Minneapolis park officials will spend up to $500,000 to hire engineering talent they hope will find that a Southwest light-rail tunnel is a reasonable alternative to a new bridge at the Kenilworth channel.

The Park and Recreation Board voted 5-2 Wednesday night to authorize the engineering study in hopes of challenging the project's environmental studies, potentially suing for their alternative.

The board voted after outside attorney Byron Starns told park commissioners that they need to spend more money on engineering expertise rather than lawyers for now. But he assured the board that it is is in a solid position to challenge the proposed Kenilworth bridge if it can show that a tunnel beneath the 101-year-old channel is feasible.

Under federal law, park officials hold a trump card in that they must consent that a federally funded transportation project has only a minimal impact before it can proceed. The same law authorizes taking parkland only if there's no feasible and prudent alternative.

The studies authorized Wednesday are intended to determine whether a tunnel is technically feasible and to provide a closer estimate of its cost.

The dissenting votes came from commissioners Brad Bourn and Steffanie Musich, who merely wanted the board to follow its usual process of waiting two weeks for public notice for a vote before drawing down $500,000 from its reserves. But park staff argued that haste is necessary to make detailed findings ready when a supplemental environmental impact statement for the project is released early next year.

The board has voiced objections since late 2012 to putting freight and transit rail service and recreational trails on a bridge over the channel dredged in 1913 between Cedar Lake and Lake of the Isles. It has an easement for the channel running under the bridge.

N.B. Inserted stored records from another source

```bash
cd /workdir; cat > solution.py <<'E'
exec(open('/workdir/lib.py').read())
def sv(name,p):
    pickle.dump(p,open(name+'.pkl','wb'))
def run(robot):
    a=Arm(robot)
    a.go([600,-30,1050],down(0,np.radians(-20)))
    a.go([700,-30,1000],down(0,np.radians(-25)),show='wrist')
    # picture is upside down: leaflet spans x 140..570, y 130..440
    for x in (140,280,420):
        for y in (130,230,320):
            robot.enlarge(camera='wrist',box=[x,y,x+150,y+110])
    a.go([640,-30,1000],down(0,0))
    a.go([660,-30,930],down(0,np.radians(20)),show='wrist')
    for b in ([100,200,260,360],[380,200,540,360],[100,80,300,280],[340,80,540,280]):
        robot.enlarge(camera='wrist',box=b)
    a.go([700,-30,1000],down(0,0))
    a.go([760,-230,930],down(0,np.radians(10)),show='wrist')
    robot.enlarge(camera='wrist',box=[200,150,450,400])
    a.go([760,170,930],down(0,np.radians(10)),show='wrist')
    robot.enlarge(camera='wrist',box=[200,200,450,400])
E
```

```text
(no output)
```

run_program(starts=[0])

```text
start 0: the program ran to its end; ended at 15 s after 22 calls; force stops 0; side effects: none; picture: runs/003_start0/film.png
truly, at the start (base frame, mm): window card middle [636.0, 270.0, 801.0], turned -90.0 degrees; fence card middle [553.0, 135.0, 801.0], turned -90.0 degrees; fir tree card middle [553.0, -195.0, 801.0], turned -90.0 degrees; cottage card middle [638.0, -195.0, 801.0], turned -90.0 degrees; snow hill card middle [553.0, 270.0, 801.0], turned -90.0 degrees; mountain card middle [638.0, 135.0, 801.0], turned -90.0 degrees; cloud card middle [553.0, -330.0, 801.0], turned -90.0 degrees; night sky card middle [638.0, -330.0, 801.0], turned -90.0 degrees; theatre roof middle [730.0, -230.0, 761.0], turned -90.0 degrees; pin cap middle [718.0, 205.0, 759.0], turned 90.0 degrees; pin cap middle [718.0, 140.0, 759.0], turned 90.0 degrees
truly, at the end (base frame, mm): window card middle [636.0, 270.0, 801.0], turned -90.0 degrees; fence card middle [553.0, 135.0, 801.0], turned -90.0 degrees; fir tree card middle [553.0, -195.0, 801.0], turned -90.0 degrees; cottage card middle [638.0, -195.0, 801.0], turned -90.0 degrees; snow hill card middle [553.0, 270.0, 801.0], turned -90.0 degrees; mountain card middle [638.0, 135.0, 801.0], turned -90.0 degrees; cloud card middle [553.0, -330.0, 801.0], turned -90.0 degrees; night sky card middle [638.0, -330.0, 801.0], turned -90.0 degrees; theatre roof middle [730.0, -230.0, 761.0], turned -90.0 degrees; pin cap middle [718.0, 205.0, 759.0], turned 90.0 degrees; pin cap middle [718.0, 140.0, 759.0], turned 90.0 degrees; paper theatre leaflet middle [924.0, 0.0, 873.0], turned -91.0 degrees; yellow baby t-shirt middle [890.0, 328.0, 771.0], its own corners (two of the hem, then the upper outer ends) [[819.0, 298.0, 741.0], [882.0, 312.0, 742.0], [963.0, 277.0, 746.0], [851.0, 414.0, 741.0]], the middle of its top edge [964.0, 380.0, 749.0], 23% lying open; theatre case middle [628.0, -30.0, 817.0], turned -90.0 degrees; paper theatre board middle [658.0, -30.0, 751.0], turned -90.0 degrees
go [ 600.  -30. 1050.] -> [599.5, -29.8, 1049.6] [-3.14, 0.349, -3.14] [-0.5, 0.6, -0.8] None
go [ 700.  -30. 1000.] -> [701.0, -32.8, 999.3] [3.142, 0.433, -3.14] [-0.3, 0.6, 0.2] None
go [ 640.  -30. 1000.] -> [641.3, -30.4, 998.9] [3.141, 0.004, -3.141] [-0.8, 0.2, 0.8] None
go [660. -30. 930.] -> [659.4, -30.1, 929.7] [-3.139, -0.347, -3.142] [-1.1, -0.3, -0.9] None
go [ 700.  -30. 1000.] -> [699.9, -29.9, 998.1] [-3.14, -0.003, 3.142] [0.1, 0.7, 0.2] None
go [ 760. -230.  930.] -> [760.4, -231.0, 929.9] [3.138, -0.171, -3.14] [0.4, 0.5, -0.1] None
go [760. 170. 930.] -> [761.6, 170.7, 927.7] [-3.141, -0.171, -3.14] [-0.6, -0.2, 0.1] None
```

Jennifer Ringgold, a planning supervisor, showed the board drawings of the existing and proposed bridges that showed the width of the crossing growing from 45 to 85 feet. The proposed crossing would actually consist of two bridges, one for freight and the other shared by transit and people using bike and foot trails. There would be a narrow gap between them.

The board voted Sept. 17 to hire outside legal help for $22,000 to evaluate its options for fighting the proposed crossing. Key officials got a briefing Monday, and met Wednesday with Metro Council officials, while drafting the resolutions to hire engineering help mere hours before the meeting.

A Metro Council e-mail received by the park Superintendent Jayne Miller minutes before the meeting said that completion of the required approval process by cities along the 16-mile route and preliminary engineering set the stage for the required analysis of parkland impacts. But Miller said there was no indication that the council is prepared to do the detailed engineering analysis of the tunnel that the Park Board says is needed to determine if that option is reasonable.

The council said in a statement after the meeting: "The Southwest Project Office has been working with the Park Board for the last two years and is committed to continuing to work with them on the landscape design of the Kenilworth Corridor, the design of the bridge over the channel and the design of the Penn, 21st and West Lake Stations."